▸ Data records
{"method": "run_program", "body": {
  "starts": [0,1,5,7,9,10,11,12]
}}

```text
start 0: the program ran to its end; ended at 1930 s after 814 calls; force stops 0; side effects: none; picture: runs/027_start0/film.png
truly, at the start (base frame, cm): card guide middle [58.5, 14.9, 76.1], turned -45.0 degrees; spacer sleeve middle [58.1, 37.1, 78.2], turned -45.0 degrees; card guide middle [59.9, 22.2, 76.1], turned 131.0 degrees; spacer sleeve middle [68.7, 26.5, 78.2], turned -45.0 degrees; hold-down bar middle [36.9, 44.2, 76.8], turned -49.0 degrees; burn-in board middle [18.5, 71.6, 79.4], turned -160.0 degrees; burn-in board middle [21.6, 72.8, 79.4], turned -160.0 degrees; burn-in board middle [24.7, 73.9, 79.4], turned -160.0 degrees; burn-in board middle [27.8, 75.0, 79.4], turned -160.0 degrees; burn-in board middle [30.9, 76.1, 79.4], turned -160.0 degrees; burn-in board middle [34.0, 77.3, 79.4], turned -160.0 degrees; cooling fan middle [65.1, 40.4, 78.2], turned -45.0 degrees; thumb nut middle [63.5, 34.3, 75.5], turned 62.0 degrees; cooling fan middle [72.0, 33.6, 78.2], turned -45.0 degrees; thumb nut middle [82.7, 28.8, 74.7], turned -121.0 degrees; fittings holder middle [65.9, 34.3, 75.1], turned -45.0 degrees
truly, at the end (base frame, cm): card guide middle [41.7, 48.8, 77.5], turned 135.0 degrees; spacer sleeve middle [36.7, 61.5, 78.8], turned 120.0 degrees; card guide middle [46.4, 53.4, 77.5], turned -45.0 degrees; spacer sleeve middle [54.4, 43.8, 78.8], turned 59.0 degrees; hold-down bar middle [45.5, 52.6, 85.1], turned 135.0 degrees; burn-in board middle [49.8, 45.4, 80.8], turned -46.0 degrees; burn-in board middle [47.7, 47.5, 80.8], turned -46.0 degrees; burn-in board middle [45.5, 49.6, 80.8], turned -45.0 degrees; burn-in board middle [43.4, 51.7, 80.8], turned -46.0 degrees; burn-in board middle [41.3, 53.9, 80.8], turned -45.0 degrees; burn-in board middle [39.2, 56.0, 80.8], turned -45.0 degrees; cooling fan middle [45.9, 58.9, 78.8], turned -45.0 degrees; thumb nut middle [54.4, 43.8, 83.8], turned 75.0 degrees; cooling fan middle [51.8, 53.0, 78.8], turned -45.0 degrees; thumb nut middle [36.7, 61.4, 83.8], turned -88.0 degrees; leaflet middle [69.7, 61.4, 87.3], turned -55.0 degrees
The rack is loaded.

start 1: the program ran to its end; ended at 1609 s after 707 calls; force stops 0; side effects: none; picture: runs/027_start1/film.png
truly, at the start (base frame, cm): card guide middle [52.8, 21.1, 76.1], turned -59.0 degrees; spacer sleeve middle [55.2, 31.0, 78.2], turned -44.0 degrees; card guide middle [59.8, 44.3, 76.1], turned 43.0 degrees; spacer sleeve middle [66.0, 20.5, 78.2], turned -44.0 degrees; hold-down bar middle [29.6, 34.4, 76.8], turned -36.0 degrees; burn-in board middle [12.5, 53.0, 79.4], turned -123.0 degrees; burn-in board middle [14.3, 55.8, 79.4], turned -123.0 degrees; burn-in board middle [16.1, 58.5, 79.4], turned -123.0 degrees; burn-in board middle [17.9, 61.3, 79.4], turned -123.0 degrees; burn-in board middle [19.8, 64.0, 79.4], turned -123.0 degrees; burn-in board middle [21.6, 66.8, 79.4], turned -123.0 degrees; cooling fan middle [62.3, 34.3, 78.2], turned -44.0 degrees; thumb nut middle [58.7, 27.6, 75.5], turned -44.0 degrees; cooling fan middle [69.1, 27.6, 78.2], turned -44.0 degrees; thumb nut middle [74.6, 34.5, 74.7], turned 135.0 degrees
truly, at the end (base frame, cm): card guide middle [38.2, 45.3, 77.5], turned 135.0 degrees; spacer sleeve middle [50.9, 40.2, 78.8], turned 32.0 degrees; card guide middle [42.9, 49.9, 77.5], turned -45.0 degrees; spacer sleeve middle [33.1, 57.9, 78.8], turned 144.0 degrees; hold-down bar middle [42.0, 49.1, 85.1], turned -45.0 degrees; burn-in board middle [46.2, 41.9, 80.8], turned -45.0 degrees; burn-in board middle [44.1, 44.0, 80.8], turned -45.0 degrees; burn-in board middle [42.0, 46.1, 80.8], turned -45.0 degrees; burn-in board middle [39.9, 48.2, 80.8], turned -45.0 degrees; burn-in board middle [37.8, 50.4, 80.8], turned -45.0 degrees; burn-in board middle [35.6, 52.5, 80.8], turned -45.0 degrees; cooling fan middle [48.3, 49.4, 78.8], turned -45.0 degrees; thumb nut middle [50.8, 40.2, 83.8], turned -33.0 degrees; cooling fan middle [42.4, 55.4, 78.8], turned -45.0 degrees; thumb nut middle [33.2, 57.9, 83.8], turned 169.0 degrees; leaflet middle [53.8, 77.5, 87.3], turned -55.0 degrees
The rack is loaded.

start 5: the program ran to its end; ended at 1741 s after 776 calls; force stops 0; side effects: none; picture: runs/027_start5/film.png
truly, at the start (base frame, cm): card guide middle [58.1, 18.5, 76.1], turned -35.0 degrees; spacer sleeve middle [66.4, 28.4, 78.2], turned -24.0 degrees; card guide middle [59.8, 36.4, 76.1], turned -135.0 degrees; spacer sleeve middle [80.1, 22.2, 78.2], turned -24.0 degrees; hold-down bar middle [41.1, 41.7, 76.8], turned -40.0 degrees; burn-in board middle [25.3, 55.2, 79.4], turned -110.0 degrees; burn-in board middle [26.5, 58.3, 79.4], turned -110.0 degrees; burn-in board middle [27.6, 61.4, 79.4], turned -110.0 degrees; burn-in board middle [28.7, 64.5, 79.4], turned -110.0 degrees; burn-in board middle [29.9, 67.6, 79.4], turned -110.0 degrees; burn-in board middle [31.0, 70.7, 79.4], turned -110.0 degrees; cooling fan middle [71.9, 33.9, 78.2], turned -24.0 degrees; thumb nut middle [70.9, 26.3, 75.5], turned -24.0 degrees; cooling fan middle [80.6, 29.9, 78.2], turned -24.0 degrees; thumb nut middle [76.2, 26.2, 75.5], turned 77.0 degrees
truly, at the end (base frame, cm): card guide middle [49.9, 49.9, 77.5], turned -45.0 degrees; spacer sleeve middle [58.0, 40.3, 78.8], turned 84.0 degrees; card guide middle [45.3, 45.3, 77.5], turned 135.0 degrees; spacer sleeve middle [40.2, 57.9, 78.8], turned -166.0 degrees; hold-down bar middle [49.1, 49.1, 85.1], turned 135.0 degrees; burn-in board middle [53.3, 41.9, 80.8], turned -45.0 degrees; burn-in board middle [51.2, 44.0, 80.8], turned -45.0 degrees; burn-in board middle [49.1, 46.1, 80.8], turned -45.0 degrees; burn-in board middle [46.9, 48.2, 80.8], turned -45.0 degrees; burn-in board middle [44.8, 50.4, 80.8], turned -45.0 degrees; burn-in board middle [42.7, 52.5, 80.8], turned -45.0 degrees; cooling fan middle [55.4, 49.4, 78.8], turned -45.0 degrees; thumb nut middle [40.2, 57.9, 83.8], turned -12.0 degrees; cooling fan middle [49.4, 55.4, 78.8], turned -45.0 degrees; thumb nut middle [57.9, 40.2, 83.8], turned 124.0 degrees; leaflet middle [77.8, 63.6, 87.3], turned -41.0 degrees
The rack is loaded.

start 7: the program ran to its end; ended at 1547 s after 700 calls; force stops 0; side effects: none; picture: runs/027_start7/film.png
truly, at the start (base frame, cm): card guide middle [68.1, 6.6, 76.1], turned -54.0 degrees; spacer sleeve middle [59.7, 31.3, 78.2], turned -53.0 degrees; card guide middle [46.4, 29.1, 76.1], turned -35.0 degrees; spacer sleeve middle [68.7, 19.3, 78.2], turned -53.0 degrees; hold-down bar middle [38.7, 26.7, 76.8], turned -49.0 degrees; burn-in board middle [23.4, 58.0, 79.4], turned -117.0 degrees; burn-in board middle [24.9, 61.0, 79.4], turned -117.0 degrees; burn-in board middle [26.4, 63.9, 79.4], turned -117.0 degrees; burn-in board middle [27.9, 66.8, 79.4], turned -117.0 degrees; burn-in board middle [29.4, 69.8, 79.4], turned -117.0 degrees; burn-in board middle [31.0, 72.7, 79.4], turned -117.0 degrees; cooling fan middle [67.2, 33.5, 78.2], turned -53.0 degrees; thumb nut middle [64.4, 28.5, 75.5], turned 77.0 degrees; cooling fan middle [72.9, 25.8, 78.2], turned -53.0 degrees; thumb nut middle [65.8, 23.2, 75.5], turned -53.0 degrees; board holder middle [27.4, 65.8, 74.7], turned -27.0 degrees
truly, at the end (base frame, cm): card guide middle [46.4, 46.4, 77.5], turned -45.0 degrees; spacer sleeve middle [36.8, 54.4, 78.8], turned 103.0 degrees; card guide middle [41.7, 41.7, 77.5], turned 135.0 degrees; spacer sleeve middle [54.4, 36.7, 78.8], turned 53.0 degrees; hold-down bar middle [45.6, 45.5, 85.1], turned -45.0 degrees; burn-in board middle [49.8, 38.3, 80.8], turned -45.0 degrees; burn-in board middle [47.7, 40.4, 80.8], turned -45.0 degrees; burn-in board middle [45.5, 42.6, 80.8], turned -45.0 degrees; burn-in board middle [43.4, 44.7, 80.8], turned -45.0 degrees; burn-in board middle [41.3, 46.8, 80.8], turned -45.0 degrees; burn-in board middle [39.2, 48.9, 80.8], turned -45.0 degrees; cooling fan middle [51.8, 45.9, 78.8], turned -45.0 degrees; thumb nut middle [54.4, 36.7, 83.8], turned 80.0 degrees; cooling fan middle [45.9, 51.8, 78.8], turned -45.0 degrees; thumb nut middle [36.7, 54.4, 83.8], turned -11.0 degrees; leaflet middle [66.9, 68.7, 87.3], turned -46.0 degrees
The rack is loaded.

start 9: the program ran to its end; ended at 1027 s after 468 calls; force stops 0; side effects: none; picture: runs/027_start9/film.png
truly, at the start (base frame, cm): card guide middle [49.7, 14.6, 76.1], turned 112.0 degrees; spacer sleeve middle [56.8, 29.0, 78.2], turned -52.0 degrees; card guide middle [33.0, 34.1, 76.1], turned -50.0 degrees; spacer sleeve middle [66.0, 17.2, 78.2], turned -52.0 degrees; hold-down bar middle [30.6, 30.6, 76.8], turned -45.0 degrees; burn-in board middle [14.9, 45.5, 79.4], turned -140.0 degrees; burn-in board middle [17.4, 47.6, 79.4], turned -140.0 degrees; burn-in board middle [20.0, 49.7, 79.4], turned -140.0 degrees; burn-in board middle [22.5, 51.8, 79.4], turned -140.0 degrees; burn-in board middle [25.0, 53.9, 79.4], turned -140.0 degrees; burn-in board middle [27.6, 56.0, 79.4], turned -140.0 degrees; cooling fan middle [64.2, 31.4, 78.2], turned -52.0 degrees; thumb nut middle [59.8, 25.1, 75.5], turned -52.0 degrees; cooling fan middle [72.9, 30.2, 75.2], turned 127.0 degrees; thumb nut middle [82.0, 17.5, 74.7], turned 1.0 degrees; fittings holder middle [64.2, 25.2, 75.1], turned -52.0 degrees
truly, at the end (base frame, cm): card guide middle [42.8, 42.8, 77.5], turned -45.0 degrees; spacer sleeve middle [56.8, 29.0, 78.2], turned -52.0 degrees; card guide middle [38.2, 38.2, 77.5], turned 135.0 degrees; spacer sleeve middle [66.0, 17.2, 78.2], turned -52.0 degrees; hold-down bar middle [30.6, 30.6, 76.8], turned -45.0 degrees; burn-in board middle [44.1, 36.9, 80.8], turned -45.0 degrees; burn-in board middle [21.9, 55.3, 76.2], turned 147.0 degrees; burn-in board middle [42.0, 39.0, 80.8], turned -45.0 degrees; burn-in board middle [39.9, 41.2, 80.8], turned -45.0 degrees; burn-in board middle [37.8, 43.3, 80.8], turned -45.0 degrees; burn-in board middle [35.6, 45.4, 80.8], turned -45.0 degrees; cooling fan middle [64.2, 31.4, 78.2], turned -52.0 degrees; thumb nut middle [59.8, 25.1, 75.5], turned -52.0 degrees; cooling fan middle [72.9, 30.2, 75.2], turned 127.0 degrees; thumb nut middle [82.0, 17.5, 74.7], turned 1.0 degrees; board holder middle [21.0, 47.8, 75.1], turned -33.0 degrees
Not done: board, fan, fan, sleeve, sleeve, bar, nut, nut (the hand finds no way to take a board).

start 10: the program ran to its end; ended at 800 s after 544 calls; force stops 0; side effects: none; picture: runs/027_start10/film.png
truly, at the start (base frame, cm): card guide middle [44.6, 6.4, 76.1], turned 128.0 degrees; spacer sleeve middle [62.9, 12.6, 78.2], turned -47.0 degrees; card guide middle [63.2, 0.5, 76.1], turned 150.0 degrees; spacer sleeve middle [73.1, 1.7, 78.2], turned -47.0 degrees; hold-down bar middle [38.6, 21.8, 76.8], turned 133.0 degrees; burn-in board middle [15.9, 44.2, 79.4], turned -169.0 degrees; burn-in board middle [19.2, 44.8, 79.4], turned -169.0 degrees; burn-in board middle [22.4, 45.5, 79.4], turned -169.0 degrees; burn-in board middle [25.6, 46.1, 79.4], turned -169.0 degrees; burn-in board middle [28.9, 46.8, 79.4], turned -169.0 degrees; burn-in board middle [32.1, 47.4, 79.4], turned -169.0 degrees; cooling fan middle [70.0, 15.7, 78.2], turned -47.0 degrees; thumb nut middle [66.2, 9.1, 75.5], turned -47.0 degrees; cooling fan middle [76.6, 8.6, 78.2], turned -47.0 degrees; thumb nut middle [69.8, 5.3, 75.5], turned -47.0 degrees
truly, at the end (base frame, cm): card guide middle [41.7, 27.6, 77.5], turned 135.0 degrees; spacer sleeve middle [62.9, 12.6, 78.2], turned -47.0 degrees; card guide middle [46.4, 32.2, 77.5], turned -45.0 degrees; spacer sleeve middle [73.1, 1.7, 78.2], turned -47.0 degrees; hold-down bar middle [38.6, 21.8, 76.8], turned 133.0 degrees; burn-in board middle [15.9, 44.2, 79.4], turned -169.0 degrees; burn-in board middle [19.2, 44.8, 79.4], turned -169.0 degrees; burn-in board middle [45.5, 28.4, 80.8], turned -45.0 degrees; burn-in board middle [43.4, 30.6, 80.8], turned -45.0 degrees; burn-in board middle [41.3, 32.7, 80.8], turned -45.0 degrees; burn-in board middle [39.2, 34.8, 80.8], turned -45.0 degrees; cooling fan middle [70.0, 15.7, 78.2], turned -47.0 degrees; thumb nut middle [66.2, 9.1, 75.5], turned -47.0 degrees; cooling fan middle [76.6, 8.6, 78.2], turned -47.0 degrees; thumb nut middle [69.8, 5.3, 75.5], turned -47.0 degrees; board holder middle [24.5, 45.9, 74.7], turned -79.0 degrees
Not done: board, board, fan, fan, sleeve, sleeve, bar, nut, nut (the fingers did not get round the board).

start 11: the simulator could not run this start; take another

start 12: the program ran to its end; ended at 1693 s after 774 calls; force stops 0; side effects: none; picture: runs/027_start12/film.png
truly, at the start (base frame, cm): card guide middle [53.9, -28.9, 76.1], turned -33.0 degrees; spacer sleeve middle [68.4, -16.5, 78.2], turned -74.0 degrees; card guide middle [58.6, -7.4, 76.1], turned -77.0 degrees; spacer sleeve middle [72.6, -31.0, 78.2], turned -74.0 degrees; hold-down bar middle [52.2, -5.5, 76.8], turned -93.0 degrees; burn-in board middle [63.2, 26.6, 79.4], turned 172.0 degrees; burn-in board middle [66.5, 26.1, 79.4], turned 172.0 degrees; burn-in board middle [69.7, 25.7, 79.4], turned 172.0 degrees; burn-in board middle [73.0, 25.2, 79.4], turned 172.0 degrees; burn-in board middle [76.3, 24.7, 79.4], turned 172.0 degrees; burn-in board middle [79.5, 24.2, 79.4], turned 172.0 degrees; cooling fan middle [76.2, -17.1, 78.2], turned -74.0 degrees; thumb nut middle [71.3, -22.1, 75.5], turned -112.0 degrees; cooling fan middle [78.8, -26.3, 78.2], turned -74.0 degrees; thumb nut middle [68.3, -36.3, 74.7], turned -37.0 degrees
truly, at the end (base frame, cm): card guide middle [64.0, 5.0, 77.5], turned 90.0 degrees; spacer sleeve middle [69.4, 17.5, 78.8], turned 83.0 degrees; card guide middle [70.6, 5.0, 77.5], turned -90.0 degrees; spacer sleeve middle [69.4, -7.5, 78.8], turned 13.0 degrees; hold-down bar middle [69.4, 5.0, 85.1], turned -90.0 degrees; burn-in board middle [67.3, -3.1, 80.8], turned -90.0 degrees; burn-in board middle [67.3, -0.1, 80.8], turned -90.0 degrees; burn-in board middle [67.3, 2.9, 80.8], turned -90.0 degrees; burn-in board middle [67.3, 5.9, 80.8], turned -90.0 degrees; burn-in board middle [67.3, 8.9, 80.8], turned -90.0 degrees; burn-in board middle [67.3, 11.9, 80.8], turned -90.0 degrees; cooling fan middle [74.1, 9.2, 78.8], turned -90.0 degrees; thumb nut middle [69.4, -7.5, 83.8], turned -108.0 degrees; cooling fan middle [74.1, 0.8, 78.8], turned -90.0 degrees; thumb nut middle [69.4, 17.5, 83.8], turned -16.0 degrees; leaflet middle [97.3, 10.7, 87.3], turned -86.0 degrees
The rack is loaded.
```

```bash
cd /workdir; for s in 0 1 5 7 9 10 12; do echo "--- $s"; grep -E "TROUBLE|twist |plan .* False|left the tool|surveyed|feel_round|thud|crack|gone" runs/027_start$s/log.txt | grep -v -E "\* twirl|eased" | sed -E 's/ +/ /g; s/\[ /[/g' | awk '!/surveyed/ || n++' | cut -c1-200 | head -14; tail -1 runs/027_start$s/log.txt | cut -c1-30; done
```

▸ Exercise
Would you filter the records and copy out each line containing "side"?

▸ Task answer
start 0: the program ran to its end; ended at 1930 s after 814 calls; force stops 0; side effects: none; picture: runs/027_start0/film.png
start 1: the program ran to its end; ended at 1609 s after 707 calls; force stops 0; side effects: none; picture: runs/027_start1/film.png
start 5: the program ran to its end; ended at 1741 s after 776 calls; force stops 0; side effects: none; picture: runs/027_start5/film.png
start 7: the program ran to its end; ended at 1547 s after 700 calls; force stops 0; side effects: none; picture: runs/027_start7/film.png
start 9: the program ran to its end; ended at 1027 s after 468 calls; force stops 0; side effects: none; picture: runs/027_start9/film.png
start 10: the program ran to its end; ended at 800 s after 544 calls; force stops 0; side effects: none; picture: runs/027_start10/film.png
start 12: the program ran to its end; ended at 1693 s after 774 calls; force stops 0; side effects: none; picture: runs/027_start12/film.png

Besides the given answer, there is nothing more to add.